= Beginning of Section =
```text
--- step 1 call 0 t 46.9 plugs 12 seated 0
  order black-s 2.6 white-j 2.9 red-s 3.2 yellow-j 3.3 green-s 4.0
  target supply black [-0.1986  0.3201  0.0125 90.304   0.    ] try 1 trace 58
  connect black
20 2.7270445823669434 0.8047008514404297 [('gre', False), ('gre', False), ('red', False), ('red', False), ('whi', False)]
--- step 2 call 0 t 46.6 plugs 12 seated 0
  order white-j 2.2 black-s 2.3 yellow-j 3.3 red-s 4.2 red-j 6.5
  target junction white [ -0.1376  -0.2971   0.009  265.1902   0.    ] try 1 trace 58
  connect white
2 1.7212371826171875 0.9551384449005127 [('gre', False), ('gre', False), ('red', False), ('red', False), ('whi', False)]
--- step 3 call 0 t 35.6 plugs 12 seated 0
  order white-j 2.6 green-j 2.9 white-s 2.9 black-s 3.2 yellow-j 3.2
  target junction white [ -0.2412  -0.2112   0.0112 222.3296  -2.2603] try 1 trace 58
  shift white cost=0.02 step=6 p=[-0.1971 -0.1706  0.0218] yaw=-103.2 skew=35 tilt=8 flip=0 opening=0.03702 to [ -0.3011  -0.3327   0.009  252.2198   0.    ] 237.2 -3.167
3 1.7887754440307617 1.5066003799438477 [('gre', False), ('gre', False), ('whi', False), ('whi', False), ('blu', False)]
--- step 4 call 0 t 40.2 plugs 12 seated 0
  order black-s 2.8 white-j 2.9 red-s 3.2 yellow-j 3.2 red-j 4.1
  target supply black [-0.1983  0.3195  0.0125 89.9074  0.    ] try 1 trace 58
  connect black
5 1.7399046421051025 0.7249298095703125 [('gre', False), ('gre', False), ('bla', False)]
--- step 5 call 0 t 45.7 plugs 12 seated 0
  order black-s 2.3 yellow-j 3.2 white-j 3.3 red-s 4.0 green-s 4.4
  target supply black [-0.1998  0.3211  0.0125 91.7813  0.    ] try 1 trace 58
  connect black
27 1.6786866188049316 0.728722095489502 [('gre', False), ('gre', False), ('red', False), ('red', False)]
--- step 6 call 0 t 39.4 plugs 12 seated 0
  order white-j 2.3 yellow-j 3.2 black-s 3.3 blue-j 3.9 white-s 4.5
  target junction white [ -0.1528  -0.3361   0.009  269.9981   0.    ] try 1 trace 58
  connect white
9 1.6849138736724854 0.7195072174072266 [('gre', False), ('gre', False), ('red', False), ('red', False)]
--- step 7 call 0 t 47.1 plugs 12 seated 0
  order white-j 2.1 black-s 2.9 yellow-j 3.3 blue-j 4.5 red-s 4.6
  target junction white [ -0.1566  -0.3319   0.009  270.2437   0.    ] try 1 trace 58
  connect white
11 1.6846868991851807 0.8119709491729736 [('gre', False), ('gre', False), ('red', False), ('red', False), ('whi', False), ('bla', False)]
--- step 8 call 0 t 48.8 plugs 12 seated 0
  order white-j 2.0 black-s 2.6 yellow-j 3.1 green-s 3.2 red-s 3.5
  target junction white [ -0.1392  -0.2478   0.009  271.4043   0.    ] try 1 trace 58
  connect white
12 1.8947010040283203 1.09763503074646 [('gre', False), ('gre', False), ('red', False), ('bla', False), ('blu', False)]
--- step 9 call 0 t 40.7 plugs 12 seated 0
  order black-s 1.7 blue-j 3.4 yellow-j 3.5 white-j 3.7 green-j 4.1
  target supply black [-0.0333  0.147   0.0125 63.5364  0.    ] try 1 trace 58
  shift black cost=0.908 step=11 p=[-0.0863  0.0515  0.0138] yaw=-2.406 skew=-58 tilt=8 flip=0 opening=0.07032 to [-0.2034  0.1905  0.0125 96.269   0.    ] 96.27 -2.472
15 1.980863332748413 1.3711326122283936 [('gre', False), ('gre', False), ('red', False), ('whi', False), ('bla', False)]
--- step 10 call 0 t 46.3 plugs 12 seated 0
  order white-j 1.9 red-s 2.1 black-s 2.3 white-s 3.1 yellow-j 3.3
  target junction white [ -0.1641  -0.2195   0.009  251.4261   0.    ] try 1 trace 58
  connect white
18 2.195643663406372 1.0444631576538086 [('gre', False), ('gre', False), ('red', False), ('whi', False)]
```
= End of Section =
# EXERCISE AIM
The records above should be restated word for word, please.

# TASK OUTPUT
```text
--- step 1 call 0 t 46.9 plugs 12 seated 0
  order black-s 2.6 white-j 2.9 red-s 3.2 yellow-j 3.3 green-s 4.0
  target supply black [-0.1986  0.3201  0.0125 90.304   0.    ] try 1 trace 58
  connect black
20 2.7270445823669434 0.8047008514404297 [('gre', False), ('gre', False), ('red', False), ('red', False), ('whi', False)]
--- step 2 call 0 t 46.6 plugs 12 seated 0
  order white-j 2.2 black-s 2.3 yellow-j 3.3 red-s 4.2 red-j 6.5
  target junction white [ -0.1376  -0.2971   0.009  265.1902   0.    ] try 1 trace 58
  connect white
2 1.7212371826171875 0.9551384449005127 [('gre', False), ('gre', False), ('red', False), ('red', False), ('whi', False)]
--- step 3 call 0 t 35.6 plugs 12 seated 0
  order white-j 2.6 green-j 2.9 white-s 2.9 black-s 3.2 yellow-j 3.2
  target junction white [ -0.2412  -0.2112   0.0112 222.3296  -2.2603] try 1 trace 58
  shift white cost=0.02 step=6 p=[-0.1971 -0.1706  0.0218] yaw=-103.2 skew=35 tilt=8 flip=0 opening=0.03702 to [ -0.3011  -0.3327   0.009  252.2198   0.    ] 237.2 -3.167
3 1.7887754440307617 1.5066003799438477 [('gre', False), ('gre', False), ('whi', False), ('whi', False), ('blu', False)]
--- step 4 call 0 t 40.2 plugs 12 seated 0
  order black-s 2.8 white-j 2.9 red-s 3.2 yellow-j 3.2 red-j 4.1
  target supply black [-0.1983  0.3195  0.0125 89.9074  0.    ] try 1 trace 58
  connect black
5 1.7399046421051025 0.7249298095703125 [('gre', False), ('gre', False), ('bla', False)]
--- step 5 call 0 t 45.7 plugs 12 seated 0
  order black-s 2.3 yellow-j 3.2 white-j 3.3 red-s 4.0 green-s 4.4
  target supply black [-0.1998  0.3211  0.0125 91.7813  0.    ] try 1 trace 58
  connect black
27 1.6786866188049316 0.728722095489502 [('gre', False), ('gre', False), ('red', False), ('red', False)]
--- step 6 call 0 t 39.4 plugs 12 seated 0
  order white-j 2.3 yellow-j 3.2 black-s 3.3 blue-j 3.9 white-s 4.5
  target junction white [ -0.1528  -0.3361   0.009  269.9981   0.    ] try 1 trace 58
  connect white
9 1.6849138736724854 0.7195072174072266 [('gre', False), ('gre', False), ('red', False), ('red', False)]
--- step 7 call 0 t 47.1 plugs 12 seated 0
  order white-j 2.1 black-s 2.9 yellow-j 3.3 blue-j 4.5 red-s 4.6
  target junction white [ -0.1566  -0.3319   0.009  270.2437   0.    ] try 1 trace 58
  connect white
11 1.6846868991851807 0.8119709491729736 [('gre', False), ('gre', False), ('red', False), ('red', False), ('whi', False), ('bla', False)]
--- step 8 call 0 t 48.8 plugs 12 seated 0
  order white-j 2.0 black-s 2.6 yellow-j 3.1 green-s 3.2 red-s 3.5
  target junction white [ -0.1392  -0.2478   0.009  271.4043   0.    ] try 1 trace 58
  connect white
12 1.8947010040283203 1.09763503074646 [('gre', False), ('gre', False), ('red', False), ('bla', False), ('blu', False)]
--- step 9 call 0 t 40.7 plugs 12 seated 0
  order black-s 1.7 blue-j 3.4 yellow-j 3.5 white-j 3.7 green-j 4.1
  target supply black [-0.0333  0.147   0.0125 63.5364  0.    ] try 1 trace 58
  shift black cost=0.908 step=11 p=[-0.0863  0.0515  0.0138] yaw=-2.406 skew=-58 tilt=8 flip=0 opening=0.07032 to [-0.2034  0.1905  0.0125 96.269   0.    ] 96.27 -2.472
15 1.980863332748413 1.3711326122283936 [('gre', False), ('gre', False), ('red', False), ('whi', False), ('bla', False)]
--- step 10 call 0 t 46.3 plugs 12 seated 0
  order white-j 1.9 red-s 2.1 black-s 2.3 white-s 3.1 yellow-j 3.3
  target junction white [ -0.1641  -0.2195   0.009  251.4261   0.    ] try 1 trace 58
  connect white
18 2.195643663406372 1.0444631576538086 [('gre', False), ('gre', False), ('red', False), ('whi', False)]
```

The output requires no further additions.